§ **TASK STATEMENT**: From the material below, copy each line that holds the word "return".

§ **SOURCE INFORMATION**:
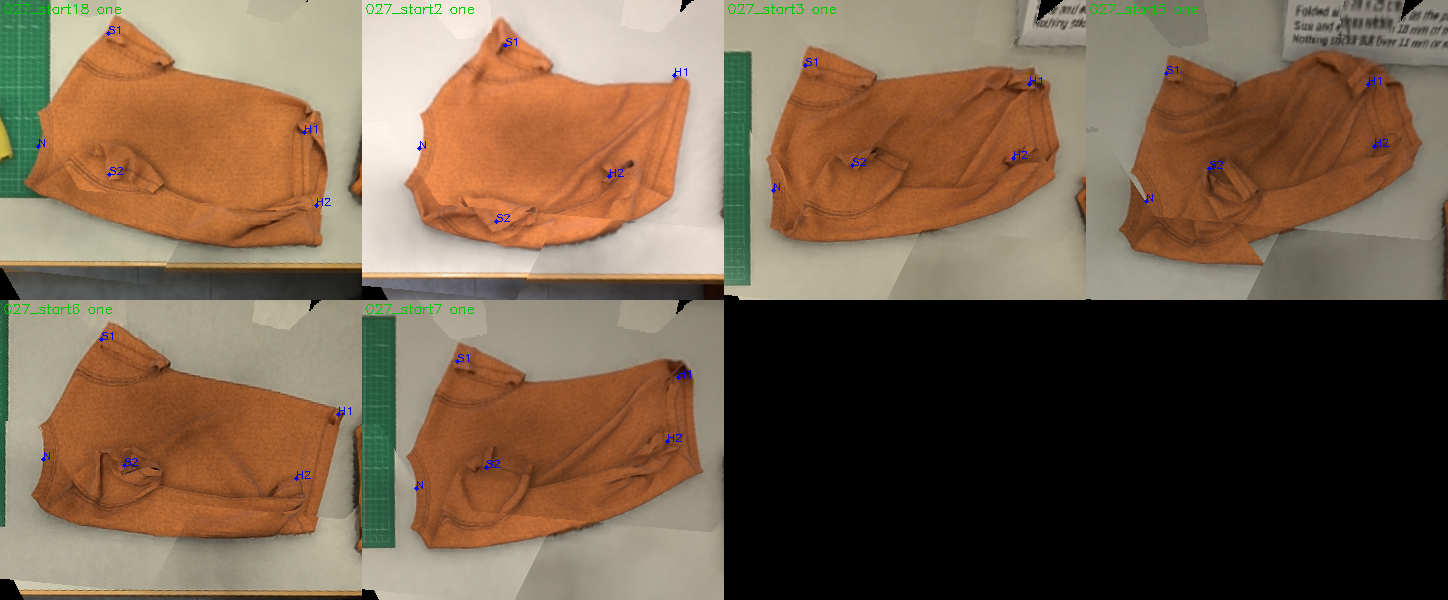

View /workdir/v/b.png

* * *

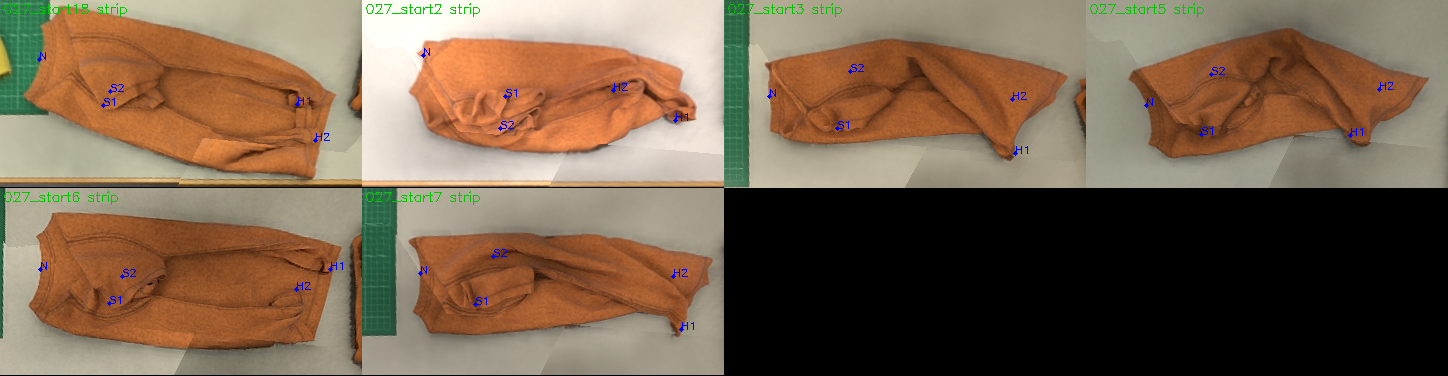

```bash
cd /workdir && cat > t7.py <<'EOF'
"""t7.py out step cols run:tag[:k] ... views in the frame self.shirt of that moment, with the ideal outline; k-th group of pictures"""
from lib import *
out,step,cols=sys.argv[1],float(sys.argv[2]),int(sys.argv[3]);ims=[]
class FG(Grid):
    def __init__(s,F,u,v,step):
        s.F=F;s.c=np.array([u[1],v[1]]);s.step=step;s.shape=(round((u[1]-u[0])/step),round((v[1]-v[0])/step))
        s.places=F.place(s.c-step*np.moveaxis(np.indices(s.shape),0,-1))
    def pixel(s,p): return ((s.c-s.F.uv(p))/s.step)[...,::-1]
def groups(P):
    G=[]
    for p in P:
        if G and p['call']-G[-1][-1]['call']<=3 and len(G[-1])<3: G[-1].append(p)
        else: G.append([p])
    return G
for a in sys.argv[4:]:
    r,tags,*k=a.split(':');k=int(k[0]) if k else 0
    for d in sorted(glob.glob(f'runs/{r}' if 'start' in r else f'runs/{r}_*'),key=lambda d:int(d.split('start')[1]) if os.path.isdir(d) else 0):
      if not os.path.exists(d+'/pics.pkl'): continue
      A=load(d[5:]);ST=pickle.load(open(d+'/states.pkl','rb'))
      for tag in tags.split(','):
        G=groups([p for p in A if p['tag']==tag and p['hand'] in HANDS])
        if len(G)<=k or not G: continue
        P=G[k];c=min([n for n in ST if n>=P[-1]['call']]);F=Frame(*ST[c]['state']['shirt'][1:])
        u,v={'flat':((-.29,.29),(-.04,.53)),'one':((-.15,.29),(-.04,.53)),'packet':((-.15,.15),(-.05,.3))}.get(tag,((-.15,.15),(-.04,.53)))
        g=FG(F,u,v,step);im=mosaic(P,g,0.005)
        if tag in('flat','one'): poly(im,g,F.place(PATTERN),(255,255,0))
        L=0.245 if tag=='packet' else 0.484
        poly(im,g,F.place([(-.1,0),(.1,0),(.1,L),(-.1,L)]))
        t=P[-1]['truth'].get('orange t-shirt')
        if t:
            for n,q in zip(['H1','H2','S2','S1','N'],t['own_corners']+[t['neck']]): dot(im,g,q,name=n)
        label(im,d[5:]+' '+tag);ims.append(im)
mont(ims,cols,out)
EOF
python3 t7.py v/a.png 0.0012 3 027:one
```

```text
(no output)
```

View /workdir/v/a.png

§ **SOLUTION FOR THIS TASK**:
    def pixel(s,p): return ((s.c-s.F.uv(p))/s.step)[...,::-1]
    return G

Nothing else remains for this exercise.